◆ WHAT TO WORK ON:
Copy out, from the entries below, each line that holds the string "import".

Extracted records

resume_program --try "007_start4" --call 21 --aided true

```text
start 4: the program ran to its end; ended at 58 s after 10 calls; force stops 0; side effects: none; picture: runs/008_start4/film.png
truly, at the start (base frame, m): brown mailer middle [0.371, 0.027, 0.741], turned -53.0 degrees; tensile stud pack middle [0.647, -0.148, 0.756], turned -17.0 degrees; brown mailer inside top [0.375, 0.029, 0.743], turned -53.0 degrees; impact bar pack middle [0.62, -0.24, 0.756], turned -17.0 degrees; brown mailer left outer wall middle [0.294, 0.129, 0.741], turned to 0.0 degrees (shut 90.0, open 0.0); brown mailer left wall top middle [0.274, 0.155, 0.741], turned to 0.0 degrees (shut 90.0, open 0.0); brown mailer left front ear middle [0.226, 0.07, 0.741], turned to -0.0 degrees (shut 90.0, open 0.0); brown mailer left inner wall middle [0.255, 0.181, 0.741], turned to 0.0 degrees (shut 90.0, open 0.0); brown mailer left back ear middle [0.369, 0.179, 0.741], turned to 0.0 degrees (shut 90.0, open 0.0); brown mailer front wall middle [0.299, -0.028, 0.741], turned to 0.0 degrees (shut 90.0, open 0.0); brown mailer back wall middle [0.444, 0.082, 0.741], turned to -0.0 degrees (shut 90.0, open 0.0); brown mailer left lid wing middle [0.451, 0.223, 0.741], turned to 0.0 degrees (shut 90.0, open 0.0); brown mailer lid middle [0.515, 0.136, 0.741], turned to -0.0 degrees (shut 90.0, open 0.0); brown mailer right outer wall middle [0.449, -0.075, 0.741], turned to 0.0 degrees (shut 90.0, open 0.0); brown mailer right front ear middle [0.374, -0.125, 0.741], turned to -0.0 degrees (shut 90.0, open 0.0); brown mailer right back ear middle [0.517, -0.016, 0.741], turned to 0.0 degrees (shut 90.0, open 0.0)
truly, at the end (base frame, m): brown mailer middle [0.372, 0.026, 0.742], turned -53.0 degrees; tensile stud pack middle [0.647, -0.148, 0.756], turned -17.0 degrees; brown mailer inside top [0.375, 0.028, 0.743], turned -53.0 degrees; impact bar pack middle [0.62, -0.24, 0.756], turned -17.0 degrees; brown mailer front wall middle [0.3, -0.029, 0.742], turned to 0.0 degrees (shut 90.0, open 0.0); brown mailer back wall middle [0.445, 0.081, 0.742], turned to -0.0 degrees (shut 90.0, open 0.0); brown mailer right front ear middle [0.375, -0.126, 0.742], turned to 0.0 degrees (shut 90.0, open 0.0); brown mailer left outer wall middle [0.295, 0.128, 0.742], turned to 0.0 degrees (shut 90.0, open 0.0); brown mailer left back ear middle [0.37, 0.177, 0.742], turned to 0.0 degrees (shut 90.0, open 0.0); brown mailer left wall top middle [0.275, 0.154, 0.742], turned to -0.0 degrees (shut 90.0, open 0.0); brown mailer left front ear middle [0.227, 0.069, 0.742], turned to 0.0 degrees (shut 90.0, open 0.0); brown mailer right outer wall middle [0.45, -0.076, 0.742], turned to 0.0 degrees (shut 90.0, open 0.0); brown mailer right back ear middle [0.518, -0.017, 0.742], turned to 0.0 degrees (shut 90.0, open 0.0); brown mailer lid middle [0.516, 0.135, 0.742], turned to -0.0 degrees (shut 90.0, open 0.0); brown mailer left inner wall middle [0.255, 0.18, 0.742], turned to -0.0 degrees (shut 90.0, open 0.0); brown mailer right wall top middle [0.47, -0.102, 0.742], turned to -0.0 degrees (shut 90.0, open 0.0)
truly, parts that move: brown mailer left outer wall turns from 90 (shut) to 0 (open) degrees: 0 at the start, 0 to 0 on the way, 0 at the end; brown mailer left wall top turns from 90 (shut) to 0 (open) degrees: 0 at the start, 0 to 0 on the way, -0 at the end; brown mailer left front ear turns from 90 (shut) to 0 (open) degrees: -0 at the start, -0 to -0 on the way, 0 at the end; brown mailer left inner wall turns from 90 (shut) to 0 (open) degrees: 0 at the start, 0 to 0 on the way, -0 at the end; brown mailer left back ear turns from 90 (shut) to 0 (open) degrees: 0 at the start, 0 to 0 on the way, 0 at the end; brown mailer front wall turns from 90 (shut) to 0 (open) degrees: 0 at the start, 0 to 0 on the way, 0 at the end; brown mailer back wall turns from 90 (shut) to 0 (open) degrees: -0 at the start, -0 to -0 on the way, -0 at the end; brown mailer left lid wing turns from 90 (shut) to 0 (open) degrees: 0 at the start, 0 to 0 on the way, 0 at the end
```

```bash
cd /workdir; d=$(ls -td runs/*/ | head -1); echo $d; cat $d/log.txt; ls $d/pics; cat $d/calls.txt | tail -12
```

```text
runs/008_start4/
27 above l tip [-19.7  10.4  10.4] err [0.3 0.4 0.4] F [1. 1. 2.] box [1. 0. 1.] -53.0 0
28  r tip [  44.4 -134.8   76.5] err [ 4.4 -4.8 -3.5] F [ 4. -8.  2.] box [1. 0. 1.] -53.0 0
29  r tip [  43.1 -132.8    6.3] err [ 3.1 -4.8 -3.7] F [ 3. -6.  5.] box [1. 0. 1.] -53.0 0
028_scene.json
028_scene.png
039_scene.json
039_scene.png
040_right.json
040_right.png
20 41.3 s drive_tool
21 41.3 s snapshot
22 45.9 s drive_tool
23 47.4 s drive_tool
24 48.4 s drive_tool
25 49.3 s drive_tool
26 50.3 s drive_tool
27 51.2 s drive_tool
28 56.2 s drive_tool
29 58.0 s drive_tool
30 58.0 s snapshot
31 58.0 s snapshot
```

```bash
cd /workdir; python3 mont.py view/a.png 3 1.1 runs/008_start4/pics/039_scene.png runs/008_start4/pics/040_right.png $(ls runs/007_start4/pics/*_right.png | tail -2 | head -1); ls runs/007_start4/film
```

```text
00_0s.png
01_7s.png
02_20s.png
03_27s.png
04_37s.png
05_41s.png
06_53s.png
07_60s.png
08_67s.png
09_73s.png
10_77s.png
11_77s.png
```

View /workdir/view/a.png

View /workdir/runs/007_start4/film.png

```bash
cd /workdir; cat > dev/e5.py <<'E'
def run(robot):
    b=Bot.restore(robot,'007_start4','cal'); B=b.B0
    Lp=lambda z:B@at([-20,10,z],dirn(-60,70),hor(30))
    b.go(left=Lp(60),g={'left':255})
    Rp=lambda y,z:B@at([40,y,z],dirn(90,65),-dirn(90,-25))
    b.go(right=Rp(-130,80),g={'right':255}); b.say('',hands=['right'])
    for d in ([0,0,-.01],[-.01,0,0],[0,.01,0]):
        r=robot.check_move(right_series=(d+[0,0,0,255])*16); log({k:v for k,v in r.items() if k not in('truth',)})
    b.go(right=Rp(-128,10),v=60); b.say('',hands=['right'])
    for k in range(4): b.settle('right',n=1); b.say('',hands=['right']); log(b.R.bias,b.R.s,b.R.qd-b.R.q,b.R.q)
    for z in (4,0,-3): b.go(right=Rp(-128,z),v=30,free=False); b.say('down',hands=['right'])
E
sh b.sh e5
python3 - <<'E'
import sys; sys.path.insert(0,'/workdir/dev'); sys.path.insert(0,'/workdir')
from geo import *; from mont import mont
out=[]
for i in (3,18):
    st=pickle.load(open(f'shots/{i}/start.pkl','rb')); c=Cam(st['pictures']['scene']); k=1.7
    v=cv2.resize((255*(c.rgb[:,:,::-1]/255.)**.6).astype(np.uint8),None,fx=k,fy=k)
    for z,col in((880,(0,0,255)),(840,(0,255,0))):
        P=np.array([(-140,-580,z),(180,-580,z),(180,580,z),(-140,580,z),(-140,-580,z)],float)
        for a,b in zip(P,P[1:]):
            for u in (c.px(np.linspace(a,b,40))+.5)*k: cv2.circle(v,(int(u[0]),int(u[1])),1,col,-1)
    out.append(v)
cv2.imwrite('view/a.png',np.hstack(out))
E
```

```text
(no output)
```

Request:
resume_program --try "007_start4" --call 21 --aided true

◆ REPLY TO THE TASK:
import sys; sys.path.insert(0,'/workdir/dev'); sys.path.insert(0,'/workdir')
from geo import *; from mont import mont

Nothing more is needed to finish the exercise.